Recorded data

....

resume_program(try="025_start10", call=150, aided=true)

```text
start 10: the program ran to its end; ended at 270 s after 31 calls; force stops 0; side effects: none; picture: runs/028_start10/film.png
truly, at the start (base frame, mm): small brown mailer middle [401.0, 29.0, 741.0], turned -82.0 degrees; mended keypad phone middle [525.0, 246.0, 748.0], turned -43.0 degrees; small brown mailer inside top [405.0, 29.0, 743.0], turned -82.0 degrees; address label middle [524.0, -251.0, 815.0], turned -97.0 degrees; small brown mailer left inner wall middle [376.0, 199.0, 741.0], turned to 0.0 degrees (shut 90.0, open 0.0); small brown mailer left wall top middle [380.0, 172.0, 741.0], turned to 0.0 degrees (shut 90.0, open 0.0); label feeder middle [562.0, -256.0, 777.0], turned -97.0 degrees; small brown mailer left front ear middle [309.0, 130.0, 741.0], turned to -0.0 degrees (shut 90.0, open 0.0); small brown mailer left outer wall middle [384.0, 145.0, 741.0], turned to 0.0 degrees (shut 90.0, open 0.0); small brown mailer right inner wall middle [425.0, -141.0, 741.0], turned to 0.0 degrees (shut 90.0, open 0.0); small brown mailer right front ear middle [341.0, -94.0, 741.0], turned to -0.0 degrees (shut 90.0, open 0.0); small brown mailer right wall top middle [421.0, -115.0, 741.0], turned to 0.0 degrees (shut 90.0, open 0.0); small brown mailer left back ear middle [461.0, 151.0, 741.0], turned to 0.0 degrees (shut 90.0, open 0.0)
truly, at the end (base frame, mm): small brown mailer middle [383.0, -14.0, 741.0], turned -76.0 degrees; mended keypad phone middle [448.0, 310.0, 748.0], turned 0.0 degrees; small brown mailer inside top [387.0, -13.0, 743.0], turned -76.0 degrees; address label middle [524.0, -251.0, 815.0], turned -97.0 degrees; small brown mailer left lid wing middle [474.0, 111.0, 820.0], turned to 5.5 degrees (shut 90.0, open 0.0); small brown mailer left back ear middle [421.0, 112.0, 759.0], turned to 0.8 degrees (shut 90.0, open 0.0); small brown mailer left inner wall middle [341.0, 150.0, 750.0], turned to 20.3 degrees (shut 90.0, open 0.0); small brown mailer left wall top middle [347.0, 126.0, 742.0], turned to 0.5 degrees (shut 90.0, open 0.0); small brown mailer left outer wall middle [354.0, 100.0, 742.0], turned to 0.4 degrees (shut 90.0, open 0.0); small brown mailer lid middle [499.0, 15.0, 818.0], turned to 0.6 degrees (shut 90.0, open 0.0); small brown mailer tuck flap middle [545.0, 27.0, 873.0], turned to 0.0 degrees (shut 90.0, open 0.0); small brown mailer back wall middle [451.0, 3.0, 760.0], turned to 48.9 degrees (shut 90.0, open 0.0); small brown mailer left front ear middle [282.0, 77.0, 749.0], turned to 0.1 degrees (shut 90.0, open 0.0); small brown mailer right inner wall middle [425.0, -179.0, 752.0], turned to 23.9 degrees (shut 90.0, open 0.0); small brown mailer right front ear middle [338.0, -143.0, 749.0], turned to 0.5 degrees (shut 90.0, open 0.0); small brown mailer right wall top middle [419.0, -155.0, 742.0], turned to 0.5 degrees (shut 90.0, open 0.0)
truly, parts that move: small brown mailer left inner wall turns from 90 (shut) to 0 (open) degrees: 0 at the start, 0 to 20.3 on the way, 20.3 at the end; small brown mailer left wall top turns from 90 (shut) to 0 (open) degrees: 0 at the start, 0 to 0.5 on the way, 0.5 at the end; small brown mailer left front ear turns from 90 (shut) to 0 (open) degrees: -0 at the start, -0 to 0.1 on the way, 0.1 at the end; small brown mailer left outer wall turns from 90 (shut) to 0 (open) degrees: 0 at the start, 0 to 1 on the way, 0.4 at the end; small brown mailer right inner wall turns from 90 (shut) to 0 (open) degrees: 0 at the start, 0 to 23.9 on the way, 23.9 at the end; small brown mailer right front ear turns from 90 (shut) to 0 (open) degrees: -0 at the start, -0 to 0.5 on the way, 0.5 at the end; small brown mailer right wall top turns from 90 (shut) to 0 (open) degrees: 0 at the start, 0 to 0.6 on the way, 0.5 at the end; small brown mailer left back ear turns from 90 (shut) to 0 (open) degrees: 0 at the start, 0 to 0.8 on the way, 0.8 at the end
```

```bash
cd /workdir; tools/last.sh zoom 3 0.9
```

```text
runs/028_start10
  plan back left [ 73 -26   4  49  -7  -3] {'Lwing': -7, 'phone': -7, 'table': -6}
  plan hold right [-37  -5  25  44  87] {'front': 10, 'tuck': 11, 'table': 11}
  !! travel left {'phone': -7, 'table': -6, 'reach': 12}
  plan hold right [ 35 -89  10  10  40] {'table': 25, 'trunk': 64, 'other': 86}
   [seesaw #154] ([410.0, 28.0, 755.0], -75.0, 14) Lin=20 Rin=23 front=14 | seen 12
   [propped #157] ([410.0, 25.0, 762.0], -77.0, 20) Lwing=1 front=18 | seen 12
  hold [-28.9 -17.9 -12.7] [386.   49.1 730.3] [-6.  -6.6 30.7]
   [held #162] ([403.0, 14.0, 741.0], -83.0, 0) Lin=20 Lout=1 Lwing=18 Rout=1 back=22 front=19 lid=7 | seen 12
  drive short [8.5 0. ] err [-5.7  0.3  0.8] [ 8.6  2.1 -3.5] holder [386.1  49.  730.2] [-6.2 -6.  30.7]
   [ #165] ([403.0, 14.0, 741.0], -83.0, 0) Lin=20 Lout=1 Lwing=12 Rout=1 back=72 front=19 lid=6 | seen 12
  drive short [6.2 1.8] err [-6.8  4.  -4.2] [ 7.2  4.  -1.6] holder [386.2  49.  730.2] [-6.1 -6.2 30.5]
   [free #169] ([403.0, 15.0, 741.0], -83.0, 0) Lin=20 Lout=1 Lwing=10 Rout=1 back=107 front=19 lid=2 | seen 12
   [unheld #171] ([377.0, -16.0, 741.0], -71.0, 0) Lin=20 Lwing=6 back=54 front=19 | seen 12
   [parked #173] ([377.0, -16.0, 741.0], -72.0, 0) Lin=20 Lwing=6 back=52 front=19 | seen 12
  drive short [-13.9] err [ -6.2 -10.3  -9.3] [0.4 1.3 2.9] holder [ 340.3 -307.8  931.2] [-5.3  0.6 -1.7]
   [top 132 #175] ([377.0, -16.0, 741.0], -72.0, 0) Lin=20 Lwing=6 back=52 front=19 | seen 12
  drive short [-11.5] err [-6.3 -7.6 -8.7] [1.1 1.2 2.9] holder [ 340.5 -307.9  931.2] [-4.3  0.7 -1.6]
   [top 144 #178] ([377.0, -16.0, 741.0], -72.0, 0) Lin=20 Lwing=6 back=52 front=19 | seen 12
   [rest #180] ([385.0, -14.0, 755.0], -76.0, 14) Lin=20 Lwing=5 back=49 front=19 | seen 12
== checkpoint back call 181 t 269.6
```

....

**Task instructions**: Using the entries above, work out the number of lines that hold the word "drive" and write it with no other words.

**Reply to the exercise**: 4